Esos 3 meses son un horizonte suficientemente grande para que las cosas tengan continuidad, y suficientemente corto para adaptarme a lo que la vida real me va poniendo delante.

Y dentro de ese marco, tengo dos herramientas que uso según el caso:

  1. O comprimo los objetivos grandes en versiones más breves y asumibles.

  2. O los divido en mini objetivos trimestrales que avanzan poco a poco pero sin parar.

El caso es adaptar tu vida a tu situación.

En otras palabras: hacer lo que puedas con lo que tengas a mano.

Tu turno: cómo hacer tu propia revisión trimestral

Lo que me ha funcionado a mí no es magia ni ningún sistema sofisticado. Literalmente es sentarme y responder honestamente a unas pocas preguntas.

Te las dejo para que hagas lo mismo:

1. ¿Qué objetivos te marcaste a principios de año? Escríbelos todos, sin filtro. Los que has cumplido o estás cumpliendo, los que no y los que abandonaste a medias.

2. ¿Qué ha funcionado? Identifica qué hábitos, proyectos o decisiones sí han avanzado. Por pequeño que sea el avance, anótalo. Esto importa más de lo que parece.

3. ¿Qué no ha funcionado y por qué? No se trata de castigarte, sino de entender si el problema fue el objetivo en sí, el momento, los recursos o simplemente que no era tan prioritario como creías.

4. ¿Qué vas a soltar? De lo que no ha funcionado, ¿qué tiene sentido abandonar 100%? Porque no todo merece una segunda oportunidad. Algunas cosas simplemente no encajan con tu vida ahora mismo, y reconocerlo es una decisión inteligente, no una derrota.

5. ¿Qué vas a ajustar? De lo que no ha funcionado pero sigue siendo importante, ¿cuál es la versión reducida que sí podrías sostener? Lo mismo que hice yo con los tres días de gimnasio.

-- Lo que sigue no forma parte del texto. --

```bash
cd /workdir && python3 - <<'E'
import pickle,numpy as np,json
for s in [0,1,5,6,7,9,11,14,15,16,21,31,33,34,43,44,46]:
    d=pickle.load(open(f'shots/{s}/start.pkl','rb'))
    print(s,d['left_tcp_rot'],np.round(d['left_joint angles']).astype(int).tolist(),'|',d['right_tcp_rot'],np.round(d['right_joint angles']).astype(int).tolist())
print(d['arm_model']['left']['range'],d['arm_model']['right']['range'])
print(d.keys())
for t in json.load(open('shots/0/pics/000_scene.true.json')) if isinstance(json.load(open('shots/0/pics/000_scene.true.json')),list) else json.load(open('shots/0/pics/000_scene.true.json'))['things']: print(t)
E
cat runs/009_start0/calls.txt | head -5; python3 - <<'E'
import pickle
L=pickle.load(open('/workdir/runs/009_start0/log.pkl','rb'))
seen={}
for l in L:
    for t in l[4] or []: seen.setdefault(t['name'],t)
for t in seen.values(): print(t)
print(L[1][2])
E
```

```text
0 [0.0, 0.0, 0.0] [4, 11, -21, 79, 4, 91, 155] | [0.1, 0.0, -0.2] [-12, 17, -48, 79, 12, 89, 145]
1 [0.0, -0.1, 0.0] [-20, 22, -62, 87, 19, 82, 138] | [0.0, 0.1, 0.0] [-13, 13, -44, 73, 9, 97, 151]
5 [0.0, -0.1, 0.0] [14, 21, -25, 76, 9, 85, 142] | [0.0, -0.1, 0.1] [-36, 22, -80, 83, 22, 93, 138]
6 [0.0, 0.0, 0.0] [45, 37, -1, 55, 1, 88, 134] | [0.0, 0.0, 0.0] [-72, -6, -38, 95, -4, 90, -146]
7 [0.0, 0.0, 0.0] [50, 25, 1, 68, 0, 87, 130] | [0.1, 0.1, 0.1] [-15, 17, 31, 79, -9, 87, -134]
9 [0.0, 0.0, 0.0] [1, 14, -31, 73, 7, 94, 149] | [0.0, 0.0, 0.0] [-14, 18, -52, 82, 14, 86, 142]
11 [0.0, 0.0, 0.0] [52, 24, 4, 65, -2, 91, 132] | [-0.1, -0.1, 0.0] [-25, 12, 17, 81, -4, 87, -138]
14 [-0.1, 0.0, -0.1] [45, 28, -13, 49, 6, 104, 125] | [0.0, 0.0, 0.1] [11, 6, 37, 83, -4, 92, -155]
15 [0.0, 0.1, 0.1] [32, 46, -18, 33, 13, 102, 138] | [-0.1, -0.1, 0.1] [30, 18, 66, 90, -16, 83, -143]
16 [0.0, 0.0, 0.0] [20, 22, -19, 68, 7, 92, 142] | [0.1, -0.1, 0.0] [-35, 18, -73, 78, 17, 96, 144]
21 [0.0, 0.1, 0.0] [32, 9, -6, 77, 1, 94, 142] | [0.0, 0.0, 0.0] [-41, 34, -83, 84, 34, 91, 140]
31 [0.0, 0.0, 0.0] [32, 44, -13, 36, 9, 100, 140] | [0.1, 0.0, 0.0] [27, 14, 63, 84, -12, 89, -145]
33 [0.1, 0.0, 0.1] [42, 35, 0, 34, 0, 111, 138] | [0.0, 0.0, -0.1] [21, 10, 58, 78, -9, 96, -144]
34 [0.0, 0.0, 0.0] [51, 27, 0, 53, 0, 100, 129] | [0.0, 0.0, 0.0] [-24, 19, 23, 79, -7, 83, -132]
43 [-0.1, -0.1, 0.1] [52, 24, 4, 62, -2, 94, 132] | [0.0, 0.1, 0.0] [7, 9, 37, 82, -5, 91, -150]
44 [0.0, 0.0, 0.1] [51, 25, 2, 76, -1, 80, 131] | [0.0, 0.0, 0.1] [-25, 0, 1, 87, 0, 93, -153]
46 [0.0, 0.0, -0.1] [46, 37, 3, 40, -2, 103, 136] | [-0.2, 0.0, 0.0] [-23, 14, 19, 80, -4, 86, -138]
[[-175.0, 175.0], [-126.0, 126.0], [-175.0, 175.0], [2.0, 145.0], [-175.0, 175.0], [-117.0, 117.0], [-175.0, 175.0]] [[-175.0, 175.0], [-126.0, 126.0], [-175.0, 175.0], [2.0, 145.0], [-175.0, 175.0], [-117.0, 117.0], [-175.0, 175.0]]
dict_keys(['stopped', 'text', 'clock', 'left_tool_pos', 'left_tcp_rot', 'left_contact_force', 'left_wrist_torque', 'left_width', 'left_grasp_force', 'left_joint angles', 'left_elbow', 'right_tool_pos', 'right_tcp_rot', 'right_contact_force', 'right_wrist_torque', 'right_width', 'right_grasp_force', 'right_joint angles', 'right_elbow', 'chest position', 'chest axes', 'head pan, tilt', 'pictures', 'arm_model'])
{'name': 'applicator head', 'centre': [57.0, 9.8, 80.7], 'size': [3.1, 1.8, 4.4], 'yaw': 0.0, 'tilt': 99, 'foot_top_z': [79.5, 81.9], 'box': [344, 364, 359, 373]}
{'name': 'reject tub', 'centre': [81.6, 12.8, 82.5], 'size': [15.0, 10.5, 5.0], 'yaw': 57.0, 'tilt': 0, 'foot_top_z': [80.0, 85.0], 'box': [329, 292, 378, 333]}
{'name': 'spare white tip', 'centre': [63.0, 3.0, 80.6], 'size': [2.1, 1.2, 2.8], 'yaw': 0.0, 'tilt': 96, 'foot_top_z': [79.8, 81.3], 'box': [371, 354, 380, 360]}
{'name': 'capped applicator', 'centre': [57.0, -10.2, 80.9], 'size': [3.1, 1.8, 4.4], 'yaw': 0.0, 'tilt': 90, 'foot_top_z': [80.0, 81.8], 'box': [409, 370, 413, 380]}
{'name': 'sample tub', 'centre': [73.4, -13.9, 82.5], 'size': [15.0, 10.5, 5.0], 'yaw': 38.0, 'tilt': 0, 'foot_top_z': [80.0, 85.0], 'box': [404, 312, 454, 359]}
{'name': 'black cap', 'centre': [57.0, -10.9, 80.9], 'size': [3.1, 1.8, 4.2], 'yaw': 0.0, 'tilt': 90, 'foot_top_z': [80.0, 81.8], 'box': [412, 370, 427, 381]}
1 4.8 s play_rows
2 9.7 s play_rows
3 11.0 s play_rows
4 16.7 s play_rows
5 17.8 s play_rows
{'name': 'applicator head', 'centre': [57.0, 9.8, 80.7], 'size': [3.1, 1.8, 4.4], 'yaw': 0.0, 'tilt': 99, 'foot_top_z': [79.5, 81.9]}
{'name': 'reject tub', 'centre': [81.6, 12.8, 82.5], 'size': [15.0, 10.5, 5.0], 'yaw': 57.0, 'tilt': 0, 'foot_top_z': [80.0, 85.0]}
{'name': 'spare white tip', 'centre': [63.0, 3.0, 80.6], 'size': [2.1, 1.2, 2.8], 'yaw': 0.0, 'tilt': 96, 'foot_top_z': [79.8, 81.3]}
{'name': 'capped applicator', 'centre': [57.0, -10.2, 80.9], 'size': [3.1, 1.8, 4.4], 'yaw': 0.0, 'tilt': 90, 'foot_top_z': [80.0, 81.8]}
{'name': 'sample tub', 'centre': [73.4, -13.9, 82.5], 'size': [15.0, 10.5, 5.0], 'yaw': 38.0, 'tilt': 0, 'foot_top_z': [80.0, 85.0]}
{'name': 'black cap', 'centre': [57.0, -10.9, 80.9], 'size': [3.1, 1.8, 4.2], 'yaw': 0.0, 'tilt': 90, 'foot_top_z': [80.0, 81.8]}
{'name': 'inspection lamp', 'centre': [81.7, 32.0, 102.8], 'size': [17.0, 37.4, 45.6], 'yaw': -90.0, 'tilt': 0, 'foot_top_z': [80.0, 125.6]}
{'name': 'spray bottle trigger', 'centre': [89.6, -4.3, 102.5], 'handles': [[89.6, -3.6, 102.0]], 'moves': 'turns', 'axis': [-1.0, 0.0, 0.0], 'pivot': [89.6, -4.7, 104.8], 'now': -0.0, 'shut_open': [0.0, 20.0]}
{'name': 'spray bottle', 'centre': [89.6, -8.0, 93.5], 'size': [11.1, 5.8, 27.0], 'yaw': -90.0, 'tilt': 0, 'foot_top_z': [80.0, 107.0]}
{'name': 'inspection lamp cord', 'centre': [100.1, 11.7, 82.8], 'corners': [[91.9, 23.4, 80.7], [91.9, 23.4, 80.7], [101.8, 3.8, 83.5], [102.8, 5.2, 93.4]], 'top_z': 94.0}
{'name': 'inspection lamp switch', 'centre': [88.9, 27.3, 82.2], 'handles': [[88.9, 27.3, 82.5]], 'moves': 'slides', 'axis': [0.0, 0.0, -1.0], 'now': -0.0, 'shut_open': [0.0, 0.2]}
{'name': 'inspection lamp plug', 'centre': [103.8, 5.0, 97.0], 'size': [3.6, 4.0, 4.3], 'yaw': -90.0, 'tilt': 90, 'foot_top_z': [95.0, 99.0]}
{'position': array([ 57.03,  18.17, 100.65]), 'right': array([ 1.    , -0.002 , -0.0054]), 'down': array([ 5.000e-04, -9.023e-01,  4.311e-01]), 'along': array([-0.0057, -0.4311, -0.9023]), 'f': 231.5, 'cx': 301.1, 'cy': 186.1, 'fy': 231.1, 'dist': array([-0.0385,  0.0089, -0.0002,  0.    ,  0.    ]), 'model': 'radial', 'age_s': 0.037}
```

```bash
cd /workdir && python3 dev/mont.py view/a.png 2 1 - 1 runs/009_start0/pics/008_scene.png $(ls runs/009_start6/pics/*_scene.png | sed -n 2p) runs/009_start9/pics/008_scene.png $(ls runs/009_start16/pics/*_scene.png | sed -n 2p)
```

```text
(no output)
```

6. ¿Qué vas a potenciar? De lo que sí ha funcionado, ¿cómo le das más espacio en el siguiente trimestre?

Con sentarte veinte minutos y apuntarlo en un papel tienes suficiente. Pero hazlo antes de que empiece la semana.

Porque entrar en abril con claridad sobre lo que ha pasado es el primer paso para que lo que viene sea mejor que lo que fue.

Nos volvemos a leer el próximo miércoles.